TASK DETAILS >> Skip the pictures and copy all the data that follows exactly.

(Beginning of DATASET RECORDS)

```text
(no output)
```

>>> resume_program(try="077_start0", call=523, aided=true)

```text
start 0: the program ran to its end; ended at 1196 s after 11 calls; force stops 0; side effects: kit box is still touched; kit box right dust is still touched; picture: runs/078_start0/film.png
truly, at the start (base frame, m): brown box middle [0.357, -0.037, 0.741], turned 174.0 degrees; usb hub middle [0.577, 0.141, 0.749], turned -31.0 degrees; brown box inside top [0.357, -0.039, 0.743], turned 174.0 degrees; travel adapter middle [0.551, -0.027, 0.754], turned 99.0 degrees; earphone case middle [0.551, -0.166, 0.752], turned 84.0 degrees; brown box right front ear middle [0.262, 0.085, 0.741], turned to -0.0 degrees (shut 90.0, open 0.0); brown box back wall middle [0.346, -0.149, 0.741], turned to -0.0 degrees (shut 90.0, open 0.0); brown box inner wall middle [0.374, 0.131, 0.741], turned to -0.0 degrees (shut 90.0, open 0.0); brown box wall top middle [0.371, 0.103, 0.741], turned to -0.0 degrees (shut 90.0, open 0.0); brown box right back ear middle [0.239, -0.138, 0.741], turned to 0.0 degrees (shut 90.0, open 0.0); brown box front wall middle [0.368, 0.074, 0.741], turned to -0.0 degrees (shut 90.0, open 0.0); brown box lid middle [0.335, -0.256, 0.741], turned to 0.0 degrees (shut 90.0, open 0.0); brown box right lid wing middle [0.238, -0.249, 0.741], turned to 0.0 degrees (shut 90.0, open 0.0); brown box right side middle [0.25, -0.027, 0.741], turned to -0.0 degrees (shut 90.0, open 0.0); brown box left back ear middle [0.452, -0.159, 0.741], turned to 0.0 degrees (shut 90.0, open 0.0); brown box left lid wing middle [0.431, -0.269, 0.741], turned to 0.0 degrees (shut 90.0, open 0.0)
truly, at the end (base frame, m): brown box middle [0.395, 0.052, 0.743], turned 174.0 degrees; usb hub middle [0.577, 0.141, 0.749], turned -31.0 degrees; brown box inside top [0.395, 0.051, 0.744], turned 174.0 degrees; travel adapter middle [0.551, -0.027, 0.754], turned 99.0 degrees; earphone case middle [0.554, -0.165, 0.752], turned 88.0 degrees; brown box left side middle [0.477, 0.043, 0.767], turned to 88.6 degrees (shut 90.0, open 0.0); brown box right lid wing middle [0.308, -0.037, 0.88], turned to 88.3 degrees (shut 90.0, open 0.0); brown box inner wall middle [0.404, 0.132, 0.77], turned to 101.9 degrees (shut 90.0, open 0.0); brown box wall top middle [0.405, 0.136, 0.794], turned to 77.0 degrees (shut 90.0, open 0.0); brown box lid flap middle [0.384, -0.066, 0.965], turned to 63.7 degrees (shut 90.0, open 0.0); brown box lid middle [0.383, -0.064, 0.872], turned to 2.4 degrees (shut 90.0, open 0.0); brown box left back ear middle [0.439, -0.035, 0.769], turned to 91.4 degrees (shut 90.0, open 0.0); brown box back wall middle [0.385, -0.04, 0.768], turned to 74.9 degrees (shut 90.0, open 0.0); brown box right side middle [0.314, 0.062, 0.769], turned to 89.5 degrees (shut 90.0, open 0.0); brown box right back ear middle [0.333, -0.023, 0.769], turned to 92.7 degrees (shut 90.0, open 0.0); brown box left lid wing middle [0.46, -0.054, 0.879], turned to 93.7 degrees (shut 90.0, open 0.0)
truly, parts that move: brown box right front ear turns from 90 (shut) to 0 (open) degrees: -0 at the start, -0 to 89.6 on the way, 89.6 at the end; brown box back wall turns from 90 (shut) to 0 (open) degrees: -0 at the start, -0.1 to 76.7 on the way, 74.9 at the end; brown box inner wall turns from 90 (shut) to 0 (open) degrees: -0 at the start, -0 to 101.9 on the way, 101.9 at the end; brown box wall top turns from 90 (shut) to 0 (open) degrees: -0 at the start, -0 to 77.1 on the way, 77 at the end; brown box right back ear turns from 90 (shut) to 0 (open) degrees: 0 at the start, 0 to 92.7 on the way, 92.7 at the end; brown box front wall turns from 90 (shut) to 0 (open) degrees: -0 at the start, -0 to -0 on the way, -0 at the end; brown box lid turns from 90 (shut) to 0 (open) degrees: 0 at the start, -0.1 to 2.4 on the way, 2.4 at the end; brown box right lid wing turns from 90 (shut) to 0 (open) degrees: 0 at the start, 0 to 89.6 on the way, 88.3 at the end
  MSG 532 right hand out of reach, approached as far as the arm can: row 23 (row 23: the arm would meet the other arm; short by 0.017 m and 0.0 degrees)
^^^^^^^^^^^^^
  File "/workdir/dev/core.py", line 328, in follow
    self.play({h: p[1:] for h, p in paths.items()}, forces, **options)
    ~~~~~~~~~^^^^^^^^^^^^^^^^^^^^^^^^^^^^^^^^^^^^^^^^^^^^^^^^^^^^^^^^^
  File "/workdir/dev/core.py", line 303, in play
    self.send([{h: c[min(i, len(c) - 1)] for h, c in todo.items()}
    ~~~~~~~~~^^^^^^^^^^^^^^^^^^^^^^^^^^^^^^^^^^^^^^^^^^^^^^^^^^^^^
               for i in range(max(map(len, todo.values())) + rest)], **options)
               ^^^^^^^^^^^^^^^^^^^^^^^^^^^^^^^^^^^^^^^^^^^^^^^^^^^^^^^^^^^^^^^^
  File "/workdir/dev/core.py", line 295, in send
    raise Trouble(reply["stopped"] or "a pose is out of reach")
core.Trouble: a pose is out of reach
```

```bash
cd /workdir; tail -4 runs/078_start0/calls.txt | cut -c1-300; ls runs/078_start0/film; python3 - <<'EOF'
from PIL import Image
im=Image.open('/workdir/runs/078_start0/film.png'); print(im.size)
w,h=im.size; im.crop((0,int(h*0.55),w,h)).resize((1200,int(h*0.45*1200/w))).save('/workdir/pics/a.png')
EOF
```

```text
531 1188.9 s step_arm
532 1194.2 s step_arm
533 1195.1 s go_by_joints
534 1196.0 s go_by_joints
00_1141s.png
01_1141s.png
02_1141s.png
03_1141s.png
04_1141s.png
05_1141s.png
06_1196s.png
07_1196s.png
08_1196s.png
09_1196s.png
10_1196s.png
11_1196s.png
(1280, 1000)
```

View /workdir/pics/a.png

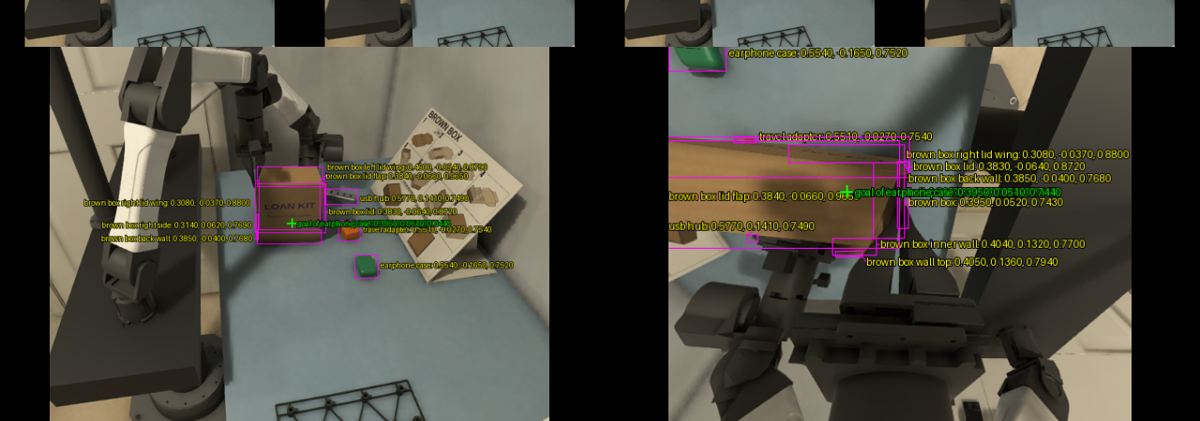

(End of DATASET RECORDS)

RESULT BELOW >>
```text
(no output)
```

>>> resume_program(try="077_start0", call=523, aided=true)

```text
start 0: the program ran to its end; ended at 1196 s after 11 calls; force stops 0; side effects: kit box is still touched; kit box right dust is still touched; picture: runs/078_start0/film.png
truly, at the start (base frame, m): brown box middle [0.357, -0.037, 0.741], turned 174.0 degrees; usb hub middle [0.577, 0.141, 0.749], turned -31.0 degrees; brown box inside top [0.357, -0.039, 0.743], turned 174.0 degrees; travel adapter middle [0.551, -0.027, 0.754], turned 99.0 degrees; earphone case middle [0.551, -0.166, 0.752], turned 84.0 degrees; brown box right front ear middle [0.262, 0.085, 0.741], turned to -0.0 degrees (shut 90.0, open 0.0); brown box back wall middle [0.346, -0.149, 0.741], turned to -0.0 degrees (shut 90.0, open 0.0); brown box inner wall middle [0.374, 0.131, 0.741], turned to -0.0 degrees (shut 90.0, open 0.0); brown box wall top middle [0.371, 0.103, 0.741], turned to -0.0 degrees (shut 90.0, open 0.0); brown box right back ear middle [0.239, -0.138, 0.741], turned to 0.0 degrees (shut 90.0, open 0.0); brown box front wall middle [0.368, 0.074, 0.741], turned to -0.0 degrees (shut 90.0, open 0.0); brown box lid middle [0.335, -0.256, 0.741], turned to 0.0 degrees (shut 90.0, open 0.0); brown box right lid wing middle [0.238, -0.249, 0.741], turned to 0.0 degrees (shut 90.0, open 0.0); brown box right side middle [0.25, -0.027, 0.741], turned to -0.0 degrees (shut 90.0, open 0.0); brown box left back ear middle [0.452, -0.159, 0.741], turned to 0.0 degrees (shut 90.0, open 0.0); brown box left lid wing middle [0.431, -0.269, 0.741], turned to 0.0 degrees (shut 90.0, open 0.0)
truly, at the end (base frame, m): brown box middle [0.395, 0.052, 0.743], turned 174.0 degrees; usb hub middle [0.577, 0.141, 0.749], turned -31.0 degrees; brown box inside top [0.395, 0.051, 0.744], turned 174.0 degrees; travel adapter middle [0.551, -0.027, 0.754], turned 99.0 degrees; earphone case middle [0.554, -0.165, 0.752], turned 88.0 degrees; brown box left side middle [0.477, 0.043, 0.767], turned to 88.6 degrees (shut 90.0, open 0.0); brown box right lid wing middle [0.308, -0.037, 0.88], turned to 88.3 degrees (shut 90.0, open 0.0); brown box inner wall middle [0.404, 0.132, 0.77], turned to 101.9 degrees (shut 90.0, open 0.0); brown box wall top middle [0.405, 0.136, 0.794], turned to 77.0 degrees (shut 90.0, open 0.0); brown box lid flap middle [0.384, -0.066, 0.965], turned to 63.7 degrees (shut 90.0, open 0.0); brown box lid middle [0.383, -0.064, 0.872], turned to 2.4 degrees (shut 90.0, open 0.0); brown box left back ear middle [0.439, -0.035, 0.769], turned to 91.4 degrees (shut 90.0, open 0.0); brown box back wall middle [0.385, -0.04, 0.768], turned to 74.9 degrees (shut 90.0, open 0.0); brown box right side middle [0.314, 0.062, 0.769], turned to 89.5 degrees (shut 90.0, open 0.0); brown box right back ear middle [0.333, -0.023, 0.769], turned to 92.7 degrees (shut 90.0, open 0.0); brown box left lid wing middle [0.46, -0.054, 0.879], turned to 93.7 degrees (shut 90.0, open 0.0)
truly, parts that move: brown box right front ear turns from 90 (shut) to 0 (open) degrees: -0 at the start, -0 to 89.6 on the way, 89.6 at the end; brown box back wall turns from 90 (shut) to 0 (open) degrees: -0 at the start, -0.1 to 76.7 on the way, 74.9 at the end; brown box inner wall turns from 90 (shut) to 0 (open) degrees: -0 at the start, -0 to 101.9 on the way, 101.9 at the end; brown box wall top turns from 90 (shut) to 0 (open) degrees: -0 at the start, -0 to 77.1 on the way, 77 at the end; brown box right back ear turns from 90 (shut) to 0 (open) degrees: 0 at the start, 0 to 92.7 on the way, 92.7 at the end; brown box front wall turns from 90 (shut) to 0 (open) degrees: -0 at the start, -0 to -0 on the way, -0 at the end; brown box lid turns from 90 (shut) to 0 (open) degrees: 0 at the start, -0.1 to 2.4 on the way, 2.4 at the end; brown box right lid wing turns from 90 (shut) to 0 (open) degrees: 0 at the start, 0 to 89.6 on the way, 88.3 at the end
  MSG 532 right hand out of reach, approached as far as the arm can: row 23 (row 23: the arm would meet the other arm; short by 0.017 m and 0.0 degrees)
^^^^^^^^^^^^^
  File "/workdir/dev/core.py", line 328, in follow
    self.play({h: p[1:] for h, p in paths.items()}, forces, **options)
    ~~~~~~~~~^^^^^^^^^^^^^^^^^^^^^^^^^^^^^^^^^^^^^^^^^^^^^^^^^^^^^^^^^
  File "/workdir/dev/core.py", line 303, in play
    self.send([{h: c[min(i, len(c) - 1)] for h, c in todo.items()}
    ~~~~~~~~~^^^^^^^^^^^^^^^^^^^^^^^^^^^^^^^^^^^^^^^^^^^^^^^^^^^^^
               for i in range(max(map(len, todo.values())) + rest)], **options)
               ^^^^^^^^^^^^^^^^^^^^^^^^^^^^^^^^^^^^^^^^^^^^^^^^^^^^^^^^^^^^^^^^
  File "/workdir/dev/core.py", line 295, in send
    raise Trouble(reply["stopped"] or "a pose is out of reach")
core.Trouble: a pose is out of reach
```

```bash
cd /workdir; tail -4 runs/078_start0/calls.txt | cut -c1-300; ls runs/078_start0/film; python3 - <<'EOF'
from PIL import Image
im=Image.open('/workdir/runs/078_start0/film.png'); print(im.size)
w,h=im.size; im.crop((0,int(h*0.55),w,h)).resize((1200,int(h*0.45*1200/w))).save('/workdir/pics/a.png')
EOF
```

```text
531 1188.9 s step_arm
532 1194.2 s step_arm
533 1195.1 s go_by_joints
534 1196.0 s go_by_joints
00_1141s.png
01_1141s.png
02_1141s.png
03_1141s.png
04_1141s.png
05_1141s.png
06_1196s.png
07_1196s.png
08_1196s.png
09_1196s.png
10_1196s.png
11_1196s.png
(1280, 1000)
```

View /workdir/pics/a.png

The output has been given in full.